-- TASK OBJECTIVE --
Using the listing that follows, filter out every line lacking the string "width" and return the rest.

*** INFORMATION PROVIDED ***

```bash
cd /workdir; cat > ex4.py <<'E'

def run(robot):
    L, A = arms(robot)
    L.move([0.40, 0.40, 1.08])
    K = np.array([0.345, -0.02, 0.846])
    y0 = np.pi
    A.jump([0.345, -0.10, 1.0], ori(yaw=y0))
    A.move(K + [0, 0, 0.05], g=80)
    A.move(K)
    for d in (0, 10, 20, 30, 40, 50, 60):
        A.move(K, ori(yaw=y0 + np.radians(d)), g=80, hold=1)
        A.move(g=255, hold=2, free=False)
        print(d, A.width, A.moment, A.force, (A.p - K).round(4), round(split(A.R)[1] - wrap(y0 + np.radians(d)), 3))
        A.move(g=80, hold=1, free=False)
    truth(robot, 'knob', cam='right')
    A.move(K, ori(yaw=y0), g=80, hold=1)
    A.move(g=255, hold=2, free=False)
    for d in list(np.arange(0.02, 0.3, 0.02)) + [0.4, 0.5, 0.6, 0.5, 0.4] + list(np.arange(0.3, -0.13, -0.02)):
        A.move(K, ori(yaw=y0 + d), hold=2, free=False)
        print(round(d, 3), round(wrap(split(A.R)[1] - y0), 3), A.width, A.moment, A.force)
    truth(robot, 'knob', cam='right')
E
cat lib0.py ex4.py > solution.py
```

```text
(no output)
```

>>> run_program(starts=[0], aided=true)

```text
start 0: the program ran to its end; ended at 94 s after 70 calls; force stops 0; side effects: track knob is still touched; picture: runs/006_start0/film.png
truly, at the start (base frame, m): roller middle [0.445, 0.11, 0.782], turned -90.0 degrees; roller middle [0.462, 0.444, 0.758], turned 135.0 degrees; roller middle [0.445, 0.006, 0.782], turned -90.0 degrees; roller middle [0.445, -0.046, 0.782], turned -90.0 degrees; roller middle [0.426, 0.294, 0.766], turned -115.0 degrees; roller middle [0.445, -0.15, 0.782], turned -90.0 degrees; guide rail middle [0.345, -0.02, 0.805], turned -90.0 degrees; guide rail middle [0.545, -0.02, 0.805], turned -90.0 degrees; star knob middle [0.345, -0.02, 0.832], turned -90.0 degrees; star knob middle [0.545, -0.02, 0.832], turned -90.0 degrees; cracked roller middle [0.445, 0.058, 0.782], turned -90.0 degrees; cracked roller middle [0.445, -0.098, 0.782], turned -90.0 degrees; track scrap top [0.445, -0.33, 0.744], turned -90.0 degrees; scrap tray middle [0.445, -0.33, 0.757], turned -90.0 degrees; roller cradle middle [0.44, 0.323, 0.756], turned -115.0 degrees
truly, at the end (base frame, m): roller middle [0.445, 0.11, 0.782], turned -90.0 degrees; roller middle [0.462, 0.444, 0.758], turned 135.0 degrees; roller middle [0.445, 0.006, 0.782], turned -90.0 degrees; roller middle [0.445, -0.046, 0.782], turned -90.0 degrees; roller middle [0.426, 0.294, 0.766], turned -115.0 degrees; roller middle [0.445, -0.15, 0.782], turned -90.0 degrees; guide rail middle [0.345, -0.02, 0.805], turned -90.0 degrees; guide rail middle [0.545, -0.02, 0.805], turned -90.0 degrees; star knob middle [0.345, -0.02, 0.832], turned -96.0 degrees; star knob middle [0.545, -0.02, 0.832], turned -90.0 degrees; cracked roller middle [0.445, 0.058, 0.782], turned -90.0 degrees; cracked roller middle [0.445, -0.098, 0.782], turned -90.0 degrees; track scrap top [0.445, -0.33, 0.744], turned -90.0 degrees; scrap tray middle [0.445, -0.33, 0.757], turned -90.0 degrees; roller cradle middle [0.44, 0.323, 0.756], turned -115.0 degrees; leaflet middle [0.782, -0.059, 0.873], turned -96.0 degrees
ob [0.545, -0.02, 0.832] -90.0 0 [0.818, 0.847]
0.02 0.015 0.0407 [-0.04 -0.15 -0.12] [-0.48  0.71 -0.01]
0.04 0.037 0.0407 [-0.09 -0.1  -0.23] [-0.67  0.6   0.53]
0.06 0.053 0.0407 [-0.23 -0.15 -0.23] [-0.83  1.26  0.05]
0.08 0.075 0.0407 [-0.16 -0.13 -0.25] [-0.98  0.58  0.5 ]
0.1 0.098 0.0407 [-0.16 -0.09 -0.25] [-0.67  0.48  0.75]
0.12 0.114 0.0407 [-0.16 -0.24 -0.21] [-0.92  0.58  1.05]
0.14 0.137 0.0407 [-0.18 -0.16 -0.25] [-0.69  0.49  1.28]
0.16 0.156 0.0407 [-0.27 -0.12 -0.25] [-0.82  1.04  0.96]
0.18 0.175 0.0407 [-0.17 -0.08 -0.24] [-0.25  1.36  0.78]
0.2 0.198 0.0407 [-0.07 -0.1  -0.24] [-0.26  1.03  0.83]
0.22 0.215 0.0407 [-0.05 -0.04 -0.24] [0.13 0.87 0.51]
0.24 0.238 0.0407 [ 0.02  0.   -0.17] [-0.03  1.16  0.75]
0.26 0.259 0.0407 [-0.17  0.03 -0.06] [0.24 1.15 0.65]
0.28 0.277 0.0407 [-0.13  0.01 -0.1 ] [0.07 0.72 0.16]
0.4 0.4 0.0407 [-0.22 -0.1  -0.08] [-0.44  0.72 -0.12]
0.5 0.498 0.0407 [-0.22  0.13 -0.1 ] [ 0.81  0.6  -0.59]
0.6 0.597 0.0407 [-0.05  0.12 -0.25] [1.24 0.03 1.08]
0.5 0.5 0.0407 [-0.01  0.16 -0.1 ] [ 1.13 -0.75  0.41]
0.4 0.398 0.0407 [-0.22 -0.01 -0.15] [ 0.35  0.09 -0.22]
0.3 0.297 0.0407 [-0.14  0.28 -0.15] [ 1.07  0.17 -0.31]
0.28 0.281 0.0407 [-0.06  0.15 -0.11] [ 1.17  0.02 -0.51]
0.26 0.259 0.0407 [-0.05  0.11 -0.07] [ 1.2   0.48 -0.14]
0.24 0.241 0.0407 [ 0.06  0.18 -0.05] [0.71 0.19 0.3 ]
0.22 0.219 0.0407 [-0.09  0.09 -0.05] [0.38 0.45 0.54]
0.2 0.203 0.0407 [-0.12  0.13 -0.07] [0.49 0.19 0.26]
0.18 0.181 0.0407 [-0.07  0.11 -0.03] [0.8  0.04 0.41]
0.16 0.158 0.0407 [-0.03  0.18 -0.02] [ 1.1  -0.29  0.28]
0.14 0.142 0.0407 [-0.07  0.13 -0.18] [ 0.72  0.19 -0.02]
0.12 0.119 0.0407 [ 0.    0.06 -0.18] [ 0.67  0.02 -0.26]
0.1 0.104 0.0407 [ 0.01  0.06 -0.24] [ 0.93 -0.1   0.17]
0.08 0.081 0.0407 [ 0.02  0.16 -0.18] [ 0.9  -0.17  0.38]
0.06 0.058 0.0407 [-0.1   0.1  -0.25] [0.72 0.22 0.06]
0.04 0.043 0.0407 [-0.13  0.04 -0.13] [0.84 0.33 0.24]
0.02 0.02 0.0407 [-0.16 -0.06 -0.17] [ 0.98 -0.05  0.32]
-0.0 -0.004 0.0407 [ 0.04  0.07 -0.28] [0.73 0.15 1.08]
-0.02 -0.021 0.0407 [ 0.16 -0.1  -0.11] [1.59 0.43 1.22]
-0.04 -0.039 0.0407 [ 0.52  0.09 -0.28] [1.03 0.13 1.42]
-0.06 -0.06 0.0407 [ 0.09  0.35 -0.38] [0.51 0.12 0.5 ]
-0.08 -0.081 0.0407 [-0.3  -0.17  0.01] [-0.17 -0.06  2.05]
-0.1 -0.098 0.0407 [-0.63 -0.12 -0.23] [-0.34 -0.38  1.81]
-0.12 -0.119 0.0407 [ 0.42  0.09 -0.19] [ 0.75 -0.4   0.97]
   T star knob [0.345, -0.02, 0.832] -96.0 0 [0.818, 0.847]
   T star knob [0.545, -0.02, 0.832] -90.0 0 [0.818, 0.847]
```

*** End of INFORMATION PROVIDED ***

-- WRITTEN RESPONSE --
        print(d, A.width, A.moment, A.force, (A.p - K).round(4), round(split(A.R)[1] - wrap(y0 + np.radians(d)), 3))
        print(round(d, 3), round(wrap(split(A.R)[1] - y0), 3), A.width, A.moment, A.force)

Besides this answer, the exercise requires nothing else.